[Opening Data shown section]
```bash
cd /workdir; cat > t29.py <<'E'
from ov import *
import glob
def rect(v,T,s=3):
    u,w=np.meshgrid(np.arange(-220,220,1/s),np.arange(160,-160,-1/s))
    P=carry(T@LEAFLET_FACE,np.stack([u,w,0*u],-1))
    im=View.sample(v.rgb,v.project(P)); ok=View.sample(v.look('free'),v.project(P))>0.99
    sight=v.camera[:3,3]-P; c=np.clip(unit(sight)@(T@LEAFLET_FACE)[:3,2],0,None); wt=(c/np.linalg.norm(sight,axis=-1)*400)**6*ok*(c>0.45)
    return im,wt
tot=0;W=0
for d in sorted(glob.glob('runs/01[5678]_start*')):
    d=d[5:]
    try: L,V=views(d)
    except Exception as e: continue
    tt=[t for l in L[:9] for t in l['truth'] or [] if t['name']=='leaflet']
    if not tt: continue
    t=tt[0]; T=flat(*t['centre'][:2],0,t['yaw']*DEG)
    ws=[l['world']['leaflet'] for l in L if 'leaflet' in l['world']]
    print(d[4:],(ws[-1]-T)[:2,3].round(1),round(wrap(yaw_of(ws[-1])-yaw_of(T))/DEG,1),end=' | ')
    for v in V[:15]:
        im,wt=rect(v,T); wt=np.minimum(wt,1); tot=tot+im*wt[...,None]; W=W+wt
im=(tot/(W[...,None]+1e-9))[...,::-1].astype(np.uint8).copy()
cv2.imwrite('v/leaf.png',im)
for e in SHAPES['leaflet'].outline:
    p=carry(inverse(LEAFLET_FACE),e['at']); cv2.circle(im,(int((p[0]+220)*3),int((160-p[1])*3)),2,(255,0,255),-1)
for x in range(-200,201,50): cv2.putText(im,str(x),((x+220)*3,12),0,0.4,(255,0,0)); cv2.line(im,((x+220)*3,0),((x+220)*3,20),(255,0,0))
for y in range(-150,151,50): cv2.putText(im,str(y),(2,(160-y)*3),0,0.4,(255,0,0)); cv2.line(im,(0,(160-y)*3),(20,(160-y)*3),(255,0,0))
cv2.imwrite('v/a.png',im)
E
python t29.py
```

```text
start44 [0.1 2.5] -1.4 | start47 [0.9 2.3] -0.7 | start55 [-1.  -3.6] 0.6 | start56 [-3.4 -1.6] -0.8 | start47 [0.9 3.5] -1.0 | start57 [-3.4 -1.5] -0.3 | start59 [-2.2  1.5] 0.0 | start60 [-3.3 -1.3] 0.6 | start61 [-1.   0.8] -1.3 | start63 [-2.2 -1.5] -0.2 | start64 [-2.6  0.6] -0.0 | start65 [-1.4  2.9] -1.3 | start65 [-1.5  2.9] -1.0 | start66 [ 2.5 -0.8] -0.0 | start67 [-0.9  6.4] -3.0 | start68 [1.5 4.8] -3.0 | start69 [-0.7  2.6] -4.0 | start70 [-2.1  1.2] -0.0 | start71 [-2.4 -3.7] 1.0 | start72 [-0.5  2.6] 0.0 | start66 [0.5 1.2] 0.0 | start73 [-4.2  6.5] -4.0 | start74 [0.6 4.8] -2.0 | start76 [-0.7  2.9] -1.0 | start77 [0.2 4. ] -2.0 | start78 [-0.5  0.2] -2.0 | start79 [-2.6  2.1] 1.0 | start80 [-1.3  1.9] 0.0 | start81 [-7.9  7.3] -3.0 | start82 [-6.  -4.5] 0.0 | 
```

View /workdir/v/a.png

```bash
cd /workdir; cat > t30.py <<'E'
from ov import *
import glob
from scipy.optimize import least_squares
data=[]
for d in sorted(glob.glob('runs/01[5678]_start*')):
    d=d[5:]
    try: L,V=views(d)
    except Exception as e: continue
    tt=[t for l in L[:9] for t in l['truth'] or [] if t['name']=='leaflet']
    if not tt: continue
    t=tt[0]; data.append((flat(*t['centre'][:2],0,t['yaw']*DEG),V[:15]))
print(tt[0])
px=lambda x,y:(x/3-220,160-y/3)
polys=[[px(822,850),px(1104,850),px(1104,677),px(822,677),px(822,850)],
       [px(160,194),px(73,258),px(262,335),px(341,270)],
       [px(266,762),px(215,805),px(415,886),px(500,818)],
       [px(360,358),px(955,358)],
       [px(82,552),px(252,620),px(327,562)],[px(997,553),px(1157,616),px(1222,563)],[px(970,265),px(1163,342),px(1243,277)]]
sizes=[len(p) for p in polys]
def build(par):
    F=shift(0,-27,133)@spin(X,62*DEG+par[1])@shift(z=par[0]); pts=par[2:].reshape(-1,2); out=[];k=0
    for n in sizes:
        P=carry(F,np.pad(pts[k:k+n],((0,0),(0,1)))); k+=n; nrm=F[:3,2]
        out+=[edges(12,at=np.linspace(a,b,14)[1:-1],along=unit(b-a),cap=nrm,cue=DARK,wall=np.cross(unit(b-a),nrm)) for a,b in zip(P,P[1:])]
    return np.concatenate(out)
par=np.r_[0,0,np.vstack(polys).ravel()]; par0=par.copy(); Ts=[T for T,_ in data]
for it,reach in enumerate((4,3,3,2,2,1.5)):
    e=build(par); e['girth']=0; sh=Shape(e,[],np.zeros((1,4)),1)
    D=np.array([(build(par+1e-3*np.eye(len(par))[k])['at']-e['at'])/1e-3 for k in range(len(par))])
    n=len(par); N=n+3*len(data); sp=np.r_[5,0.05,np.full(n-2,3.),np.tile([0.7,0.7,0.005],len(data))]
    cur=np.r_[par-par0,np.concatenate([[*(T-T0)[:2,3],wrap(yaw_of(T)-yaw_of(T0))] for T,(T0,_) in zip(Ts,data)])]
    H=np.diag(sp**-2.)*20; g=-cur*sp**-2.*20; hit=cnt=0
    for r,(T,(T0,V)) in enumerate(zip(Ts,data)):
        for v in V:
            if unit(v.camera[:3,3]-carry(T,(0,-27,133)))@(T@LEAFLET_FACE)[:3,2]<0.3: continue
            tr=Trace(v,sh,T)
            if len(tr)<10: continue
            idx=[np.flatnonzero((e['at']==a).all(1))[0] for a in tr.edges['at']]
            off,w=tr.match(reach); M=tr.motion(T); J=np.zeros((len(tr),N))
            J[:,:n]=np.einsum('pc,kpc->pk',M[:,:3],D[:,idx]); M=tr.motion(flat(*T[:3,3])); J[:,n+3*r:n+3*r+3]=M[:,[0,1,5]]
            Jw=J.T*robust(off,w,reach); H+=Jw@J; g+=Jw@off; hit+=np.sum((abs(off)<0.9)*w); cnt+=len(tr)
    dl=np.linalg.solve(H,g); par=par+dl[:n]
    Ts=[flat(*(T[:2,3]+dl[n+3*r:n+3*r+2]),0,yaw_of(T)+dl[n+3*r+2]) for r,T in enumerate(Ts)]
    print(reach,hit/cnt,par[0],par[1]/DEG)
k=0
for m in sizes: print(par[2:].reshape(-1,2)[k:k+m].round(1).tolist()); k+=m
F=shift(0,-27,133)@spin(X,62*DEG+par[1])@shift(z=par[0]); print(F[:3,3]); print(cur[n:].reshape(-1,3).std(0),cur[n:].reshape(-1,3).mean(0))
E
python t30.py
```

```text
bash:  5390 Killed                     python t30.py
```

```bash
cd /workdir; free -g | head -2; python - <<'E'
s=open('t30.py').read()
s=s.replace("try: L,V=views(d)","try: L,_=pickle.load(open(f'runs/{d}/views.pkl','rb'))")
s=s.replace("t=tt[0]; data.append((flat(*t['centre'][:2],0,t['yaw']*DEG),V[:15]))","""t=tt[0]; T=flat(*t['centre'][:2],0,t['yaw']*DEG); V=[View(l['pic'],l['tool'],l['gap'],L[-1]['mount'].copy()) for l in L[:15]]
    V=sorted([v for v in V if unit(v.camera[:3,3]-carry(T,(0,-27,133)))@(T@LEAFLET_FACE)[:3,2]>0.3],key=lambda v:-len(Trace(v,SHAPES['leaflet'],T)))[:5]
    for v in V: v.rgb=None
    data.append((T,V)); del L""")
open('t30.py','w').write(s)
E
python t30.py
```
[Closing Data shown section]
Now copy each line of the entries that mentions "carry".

    P=carry(T@LEAFLET_FACE,np.stack([u,w,0*u],-1))
    p=carry(inverse(LEAFLET_FACE),e['at']); cv2.circle(im,(int((p[0]+220)*3),int((160-p[1])*3)),2,(255,0,255),-1)
        P=carry(F,np.pad(pts[k:k+n],((0,0),(0,1)))); k+=n; nrm=F[:3,2]
            if unit(v.camera[:3,3]-carry(T,(0,-27,133)))@(T@LEAFLET_FACE)[:3,2]<0.3: continue
    V=sorted([v for v in V if unit(v.camera[:3,3]-carry(T,(0,-27,133)))@(T@LEAFLET_FACE)[:3,2]>0.3],key=lambda v:-len(Trace(v,SHAPES['leaflet'],T)))[:5]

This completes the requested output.